On The Bias(es)

Friday’s initial tilt in the precious metals markets was to the downside as the US dollar continued to strengthen and it reached 79.30 on the trade-weighted index. Gold spot prices fell by about $11 to the $1,706 area as the euro slipped to near $1.32 (once again, below its 100-day moving average despite assertions by European officials that the "contagion" has been "contained") against the greenback and as crude oil moved lower as well, nearing $108 after reports the Saudi Arabia refuted news about a pipeline explosion having taken place.

US gold and silver coin sales experienced a fairly dramatic decline last month as shown in the latest figures from the Treasury Department’s US Mint. Only 21,000 ounces of gold coins were sold to its primary distributors, down by 106,000 ounces from January.
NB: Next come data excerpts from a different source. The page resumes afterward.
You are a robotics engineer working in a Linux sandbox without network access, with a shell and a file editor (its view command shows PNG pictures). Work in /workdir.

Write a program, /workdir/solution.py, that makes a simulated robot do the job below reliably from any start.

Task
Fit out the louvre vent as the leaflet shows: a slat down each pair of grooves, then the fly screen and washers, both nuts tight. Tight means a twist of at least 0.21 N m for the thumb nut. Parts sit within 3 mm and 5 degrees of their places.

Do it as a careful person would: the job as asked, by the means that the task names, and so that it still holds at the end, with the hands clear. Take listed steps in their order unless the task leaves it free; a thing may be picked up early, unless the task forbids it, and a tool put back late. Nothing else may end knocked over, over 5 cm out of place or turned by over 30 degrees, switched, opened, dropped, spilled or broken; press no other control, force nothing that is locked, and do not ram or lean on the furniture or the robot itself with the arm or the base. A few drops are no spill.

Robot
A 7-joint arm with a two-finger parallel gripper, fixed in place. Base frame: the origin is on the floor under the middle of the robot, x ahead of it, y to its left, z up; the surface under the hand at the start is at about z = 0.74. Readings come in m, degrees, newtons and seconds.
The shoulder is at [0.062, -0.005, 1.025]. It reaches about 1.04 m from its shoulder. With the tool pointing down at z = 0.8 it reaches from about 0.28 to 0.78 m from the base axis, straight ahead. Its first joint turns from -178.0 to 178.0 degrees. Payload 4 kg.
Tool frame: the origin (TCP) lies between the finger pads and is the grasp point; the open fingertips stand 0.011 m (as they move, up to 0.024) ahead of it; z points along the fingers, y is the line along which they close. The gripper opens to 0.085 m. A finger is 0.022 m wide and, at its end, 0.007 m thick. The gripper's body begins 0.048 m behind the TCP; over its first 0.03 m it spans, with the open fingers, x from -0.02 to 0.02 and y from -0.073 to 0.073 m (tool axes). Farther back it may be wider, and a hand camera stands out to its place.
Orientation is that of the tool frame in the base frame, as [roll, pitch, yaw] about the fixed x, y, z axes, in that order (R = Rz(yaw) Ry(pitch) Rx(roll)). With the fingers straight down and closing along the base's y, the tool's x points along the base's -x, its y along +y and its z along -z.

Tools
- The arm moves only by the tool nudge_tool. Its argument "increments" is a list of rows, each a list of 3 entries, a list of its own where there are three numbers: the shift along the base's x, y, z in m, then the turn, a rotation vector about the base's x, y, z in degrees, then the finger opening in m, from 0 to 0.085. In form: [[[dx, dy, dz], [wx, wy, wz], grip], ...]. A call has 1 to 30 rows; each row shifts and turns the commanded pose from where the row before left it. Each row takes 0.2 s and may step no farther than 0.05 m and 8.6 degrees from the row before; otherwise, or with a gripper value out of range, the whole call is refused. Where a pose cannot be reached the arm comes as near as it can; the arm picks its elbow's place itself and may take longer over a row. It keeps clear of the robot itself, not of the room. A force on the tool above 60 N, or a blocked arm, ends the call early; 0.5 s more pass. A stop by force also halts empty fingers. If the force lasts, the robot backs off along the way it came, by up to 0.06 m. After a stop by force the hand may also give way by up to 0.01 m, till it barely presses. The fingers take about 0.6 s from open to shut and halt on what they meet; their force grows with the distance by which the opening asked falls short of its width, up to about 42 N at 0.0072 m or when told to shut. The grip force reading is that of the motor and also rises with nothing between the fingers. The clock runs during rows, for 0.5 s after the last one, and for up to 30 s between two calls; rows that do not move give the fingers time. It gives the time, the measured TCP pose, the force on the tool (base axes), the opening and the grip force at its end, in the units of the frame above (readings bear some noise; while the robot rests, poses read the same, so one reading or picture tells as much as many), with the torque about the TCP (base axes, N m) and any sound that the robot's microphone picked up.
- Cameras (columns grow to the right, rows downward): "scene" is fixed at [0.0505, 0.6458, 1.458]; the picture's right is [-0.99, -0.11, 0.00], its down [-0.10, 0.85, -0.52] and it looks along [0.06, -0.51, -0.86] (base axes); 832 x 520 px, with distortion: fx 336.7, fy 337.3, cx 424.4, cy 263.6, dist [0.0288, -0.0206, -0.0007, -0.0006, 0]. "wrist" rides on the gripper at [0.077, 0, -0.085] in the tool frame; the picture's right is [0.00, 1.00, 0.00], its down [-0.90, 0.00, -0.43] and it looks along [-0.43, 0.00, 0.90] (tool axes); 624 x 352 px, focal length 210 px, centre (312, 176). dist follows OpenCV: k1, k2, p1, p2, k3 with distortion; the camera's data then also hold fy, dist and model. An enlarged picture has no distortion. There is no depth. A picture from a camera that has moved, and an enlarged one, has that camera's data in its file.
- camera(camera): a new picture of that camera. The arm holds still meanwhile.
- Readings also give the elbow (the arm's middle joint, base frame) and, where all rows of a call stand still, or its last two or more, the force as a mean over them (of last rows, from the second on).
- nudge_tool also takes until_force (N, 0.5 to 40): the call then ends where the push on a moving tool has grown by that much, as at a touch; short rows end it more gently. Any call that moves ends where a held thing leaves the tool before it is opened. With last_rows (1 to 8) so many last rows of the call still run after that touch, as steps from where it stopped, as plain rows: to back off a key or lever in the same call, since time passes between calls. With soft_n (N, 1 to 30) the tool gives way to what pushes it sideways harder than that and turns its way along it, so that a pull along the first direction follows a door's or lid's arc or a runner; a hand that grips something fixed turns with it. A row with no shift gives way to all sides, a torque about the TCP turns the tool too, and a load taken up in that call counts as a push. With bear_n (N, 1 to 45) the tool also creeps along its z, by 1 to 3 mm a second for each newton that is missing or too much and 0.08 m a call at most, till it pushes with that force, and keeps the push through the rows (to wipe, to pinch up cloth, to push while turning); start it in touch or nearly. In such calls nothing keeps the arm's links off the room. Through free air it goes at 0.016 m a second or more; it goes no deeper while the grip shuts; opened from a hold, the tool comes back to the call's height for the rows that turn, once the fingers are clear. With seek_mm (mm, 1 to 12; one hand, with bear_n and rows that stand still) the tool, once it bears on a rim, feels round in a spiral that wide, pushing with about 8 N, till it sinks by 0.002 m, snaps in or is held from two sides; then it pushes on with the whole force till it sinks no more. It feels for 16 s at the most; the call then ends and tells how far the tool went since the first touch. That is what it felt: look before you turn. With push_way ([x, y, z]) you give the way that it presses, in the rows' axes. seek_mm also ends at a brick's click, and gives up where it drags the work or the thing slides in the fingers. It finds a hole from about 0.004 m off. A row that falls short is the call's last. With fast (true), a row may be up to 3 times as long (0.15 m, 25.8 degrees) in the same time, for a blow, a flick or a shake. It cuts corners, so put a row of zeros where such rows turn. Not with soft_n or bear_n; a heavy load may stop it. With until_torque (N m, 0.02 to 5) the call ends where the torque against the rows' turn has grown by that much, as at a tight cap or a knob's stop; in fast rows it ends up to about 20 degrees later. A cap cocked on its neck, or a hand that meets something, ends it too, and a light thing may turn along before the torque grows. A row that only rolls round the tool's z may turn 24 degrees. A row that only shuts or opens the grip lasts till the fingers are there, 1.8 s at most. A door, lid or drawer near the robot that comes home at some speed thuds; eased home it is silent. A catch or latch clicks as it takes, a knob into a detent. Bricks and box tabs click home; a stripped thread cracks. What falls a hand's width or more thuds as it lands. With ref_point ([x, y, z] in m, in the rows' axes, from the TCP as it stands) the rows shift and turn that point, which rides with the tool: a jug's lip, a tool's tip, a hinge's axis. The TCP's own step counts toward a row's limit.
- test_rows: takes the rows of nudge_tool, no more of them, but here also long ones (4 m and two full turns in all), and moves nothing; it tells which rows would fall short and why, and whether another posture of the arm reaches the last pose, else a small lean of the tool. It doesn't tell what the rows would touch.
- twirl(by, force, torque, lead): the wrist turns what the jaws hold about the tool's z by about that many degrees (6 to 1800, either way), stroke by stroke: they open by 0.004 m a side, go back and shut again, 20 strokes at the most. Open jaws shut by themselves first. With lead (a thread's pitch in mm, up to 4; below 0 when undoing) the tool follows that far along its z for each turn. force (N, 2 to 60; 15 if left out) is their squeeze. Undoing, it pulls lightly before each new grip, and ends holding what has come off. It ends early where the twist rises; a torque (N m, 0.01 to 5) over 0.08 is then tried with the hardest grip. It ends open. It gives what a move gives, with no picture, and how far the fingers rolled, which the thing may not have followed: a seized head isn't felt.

Silver coin sales fell by over 75% to 1.49 million ounces from the near-record 6.1 million ounces recorded in January.

HSBC analyst James Steel attributes the decline in sales to the run-up in prices the markets experienced during the month: "The sharp decline in coin sales shows some consumer retrenchment in reaction to the higher prices.” Still, it can also be argued that such sales by the Mint to its distributors are "leading" in nature as the dealer community stocks up on what it believes will be forthcoming demand. In that sense, January’s offtake can be interpreted as indicative of what dealers expected to move into investors’ hands in February, while last month’s small purchases could be pointing to very slow retail sales during the current month.

The Bernanke-triggered “flash” metals’ 5%+ price debacle that occurred in the final trading hours of February is also likely to keep more than a few retail buyers uncertain about what to do (or not to do) in March. Sadly, the interest levels among retail buyers tend to intensify only after a metal has had a sizeable run and when they are suddenly fearful of missing the proverbial “boat.” Finally, while on the subject, it is worth noting that while the February sales numbers do come on the heels of a very strong showing in January, the numbers are also significantly lower than those that were recorded one year ago.

For example, in February of 2011 gold coin sales totaled 92,500 ounces while silver coin sales came in at 3.24 million ounces. We already mentioned the fact that overall investment in the USA in precious metals last year appears to have declined by about $1 billion dollars from the previous year. There is a hint that some kind of potential "saturation" is afoot in the US market following a period of more than a decade’s worth of rising metals prices.

Surveyed metals retailers still indicate fairly low levels on telephone inquiries and relay a feeling of uncertainty among small-scale would-be buyers. This is taking place despite what would normally be regarded as price-supportive background geopolitical developments such as this one. The most commonly posed question by such prospects is: “Do you think the metals might fall some more?”

At this juncture, that is very likely the $64K question of the day/week/month. UBS analyst Edel Tully opines that “gold’s incredible 2012 rally was being held up by the fickle speculator community, known to run for the hills at the first sign of danger.” That first “sign” was flashed courtesy of Mr. Bernanke on Wednesday on Capitol Hill. Ms. Tully then looks at the bargain-hunting that emerged in the wake of gold’s $100+ plunge and remains tentative:

“Our hesitancy right now stems from the fact that the buying on this break has been one-sided so far. And it’s not just the physical market that has been staying out of the action; the same applies for ETFs. So, for now, gold’s short-term destiny is in the hands of the spec community, a group known for its fickleness.”

The “specs” have clearly been in the driver’s seat; this is a fact we (and others such as Ned Schmidt) have been trying to bring to your attention since at least September of last year. For the small investor, this is not a very encouraging paradigm, to be sure. This market needs the physical component to kick in lest it is prepared to clear at a lower price equation.